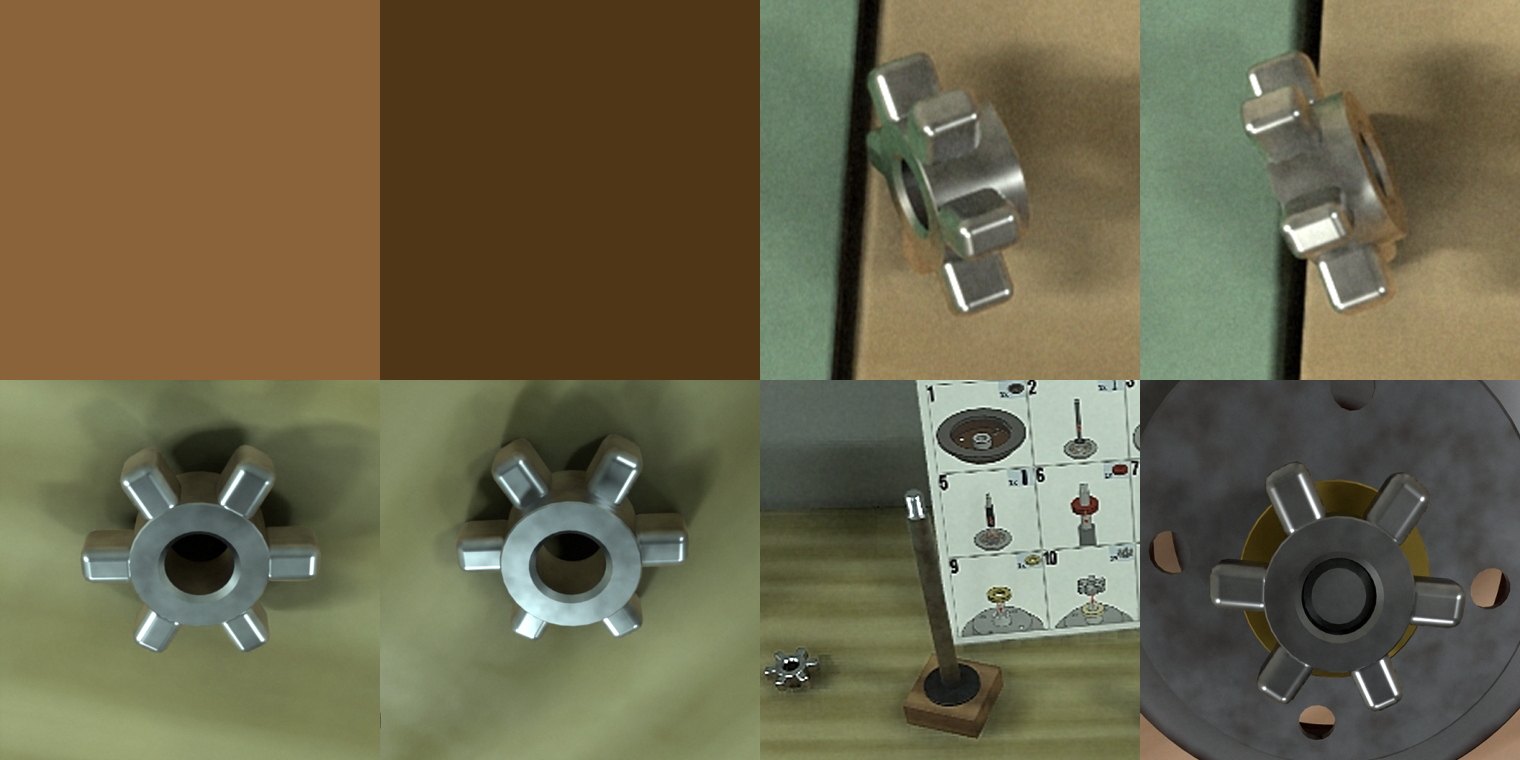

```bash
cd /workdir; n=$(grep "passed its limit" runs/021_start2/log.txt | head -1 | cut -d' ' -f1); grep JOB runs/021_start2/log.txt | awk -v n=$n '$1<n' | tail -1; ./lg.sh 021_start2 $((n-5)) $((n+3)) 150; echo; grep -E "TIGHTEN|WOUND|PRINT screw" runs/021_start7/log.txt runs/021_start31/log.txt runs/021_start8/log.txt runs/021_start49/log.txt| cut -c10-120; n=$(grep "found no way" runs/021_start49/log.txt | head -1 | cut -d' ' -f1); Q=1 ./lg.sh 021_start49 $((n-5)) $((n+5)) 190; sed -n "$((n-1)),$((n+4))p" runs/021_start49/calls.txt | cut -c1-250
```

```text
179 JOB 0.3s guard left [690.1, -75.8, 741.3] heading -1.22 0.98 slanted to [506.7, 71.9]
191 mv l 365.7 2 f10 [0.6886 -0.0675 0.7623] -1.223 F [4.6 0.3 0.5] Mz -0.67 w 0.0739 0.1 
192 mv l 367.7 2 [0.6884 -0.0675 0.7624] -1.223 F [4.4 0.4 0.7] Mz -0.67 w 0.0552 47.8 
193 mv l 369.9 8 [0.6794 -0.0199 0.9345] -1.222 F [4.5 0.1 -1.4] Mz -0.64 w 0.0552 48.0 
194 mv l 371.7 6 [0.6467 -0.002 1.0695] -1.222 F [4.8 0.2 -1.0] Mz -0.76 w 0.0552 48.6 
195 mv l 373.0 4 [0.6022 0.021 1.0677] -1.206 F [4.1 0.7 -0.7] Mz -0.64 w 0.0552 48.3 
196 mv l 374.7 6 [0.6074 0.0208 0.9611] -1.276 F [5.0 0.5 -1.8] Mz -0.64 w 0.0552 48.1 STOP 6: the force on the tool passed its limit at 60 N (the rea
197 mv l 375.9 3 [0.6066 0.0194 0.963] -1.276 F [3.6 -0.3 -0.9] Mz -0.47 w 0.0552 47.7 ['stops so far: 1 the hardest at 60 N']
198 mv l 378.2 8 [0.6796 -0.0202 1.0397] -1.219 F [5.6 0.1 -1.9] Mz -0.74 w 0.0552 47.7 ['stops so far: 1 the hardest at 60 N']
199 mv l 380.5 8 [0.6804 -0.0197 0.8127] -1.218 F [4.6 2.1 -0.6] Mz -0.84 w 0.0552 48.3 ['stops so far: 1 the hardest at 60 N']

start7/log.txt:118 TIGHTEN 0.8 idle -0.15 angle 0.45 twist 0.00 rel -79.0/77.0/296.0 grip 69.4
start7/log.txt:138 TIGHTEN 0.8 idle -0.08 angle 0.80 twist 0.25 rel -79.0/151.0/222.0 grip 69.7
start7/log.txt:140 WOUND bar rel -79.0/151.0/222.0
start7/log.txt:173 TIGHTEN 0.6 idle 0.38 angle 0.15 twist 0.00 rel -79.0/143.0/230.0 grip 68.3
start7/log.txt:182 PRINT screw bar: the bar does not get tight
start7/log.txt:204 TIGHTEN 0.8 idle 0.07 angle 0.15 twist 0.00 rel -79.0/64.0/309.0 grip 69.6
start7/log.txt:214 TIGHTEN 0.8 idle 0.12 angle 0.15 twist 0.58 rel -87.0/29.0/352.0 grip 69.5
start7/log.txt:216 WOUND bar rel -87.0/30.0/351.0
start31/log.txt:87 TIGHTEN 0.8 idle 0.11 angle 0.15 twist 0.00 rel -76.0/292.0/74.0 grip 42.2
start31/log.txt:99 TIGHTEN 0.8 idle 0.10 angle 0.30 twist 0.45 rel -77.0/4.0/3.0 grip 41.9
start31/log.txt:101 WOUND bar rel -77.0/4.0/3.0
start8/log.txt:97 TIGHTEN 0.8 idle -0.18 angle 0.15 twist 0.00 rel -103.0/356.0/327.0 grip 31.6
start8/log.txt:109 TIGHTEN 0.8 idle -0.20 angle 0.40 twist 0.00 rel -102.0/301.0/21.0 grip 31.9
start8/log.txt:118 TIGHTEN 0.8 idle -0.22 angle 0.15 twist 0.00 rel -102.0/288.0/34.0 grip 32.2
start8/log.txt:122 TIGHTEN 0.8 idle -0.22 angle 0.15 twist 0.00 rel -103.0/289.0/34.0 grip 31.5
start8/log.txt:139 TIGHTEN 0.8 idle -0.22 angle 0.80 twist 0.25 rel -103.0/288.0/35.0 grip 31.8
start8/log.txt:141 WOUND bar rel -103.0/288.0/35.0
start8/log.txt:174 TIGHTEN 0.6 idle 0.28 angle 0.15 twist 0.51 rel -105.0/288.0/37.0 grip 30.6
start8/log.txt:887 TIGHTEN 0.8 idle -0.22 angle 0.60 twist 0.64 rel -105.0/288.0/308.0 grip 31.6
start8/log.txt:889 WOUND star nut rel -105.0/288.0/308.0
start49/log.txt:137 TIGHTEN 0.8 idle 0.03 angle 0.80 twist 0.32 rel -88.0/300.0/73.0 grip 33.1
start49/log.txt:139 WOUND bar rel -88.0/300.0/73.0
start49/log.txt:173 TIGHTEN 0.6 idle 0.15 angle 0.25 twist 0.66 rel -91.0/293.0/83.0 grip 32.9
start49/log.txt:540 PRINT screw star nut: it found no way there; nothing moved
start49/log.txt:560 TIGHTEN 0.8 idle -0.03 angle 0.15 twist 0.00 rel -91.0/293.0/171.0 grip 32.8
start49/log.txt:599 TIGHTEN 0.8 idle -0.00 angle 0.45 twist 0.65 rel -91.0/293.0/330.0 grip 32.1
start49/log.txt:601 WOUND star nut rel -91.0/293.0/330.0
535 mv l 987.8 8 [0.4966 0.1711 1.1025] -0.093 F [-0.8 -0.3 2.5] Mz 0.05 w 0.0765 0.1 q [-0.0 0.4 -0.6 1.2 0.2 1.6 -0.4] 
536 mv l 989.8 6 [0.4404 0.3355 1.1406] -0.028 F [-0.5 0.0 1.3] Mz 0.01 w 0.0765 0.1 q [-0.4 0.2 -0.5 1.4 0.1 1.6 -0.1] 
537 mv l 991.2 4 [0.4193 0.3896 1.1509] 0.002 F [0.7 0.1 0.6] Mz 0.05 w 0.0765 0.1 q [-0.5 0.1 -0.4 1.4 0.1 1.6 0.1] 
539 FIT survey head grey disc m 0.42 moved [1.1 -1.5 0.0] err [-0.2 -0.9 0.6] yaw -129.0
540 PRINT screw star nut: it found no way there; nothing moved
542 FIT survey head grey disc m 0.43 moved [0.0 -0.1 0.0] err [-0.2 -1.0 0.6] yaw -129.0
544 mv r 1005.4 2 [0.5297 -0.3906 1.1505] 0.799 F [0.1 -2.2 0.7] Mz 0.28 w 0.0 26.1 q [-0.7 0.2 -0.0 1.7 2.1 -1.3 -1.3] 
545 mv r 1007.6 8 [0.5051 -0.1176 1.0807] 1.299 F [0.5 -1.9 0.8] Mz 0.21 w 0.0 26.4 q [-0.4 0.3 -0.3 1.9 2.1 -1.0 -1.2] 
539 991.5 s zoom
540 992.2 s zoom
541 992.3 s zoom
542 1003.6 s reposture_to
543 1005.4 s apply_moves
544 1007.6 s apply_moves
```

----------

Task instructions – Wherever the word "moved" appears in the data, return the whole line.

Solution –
start49/log.txt:540 PRINT screw star nut: it found no way there; nothing moved
539 FIT survey head grey disc m 0.42 moved [1.1 -1.5 0.0] err [-0.2 -0.9 0.6] yaw -129.0
540 PRINT screw star nut: it found no way there; nothing moved
542 FIT survey head grey disc m 0.43 moved [0.0 -0.1 0.0] err [-0.2 -1.0 0.6] yaw -129.0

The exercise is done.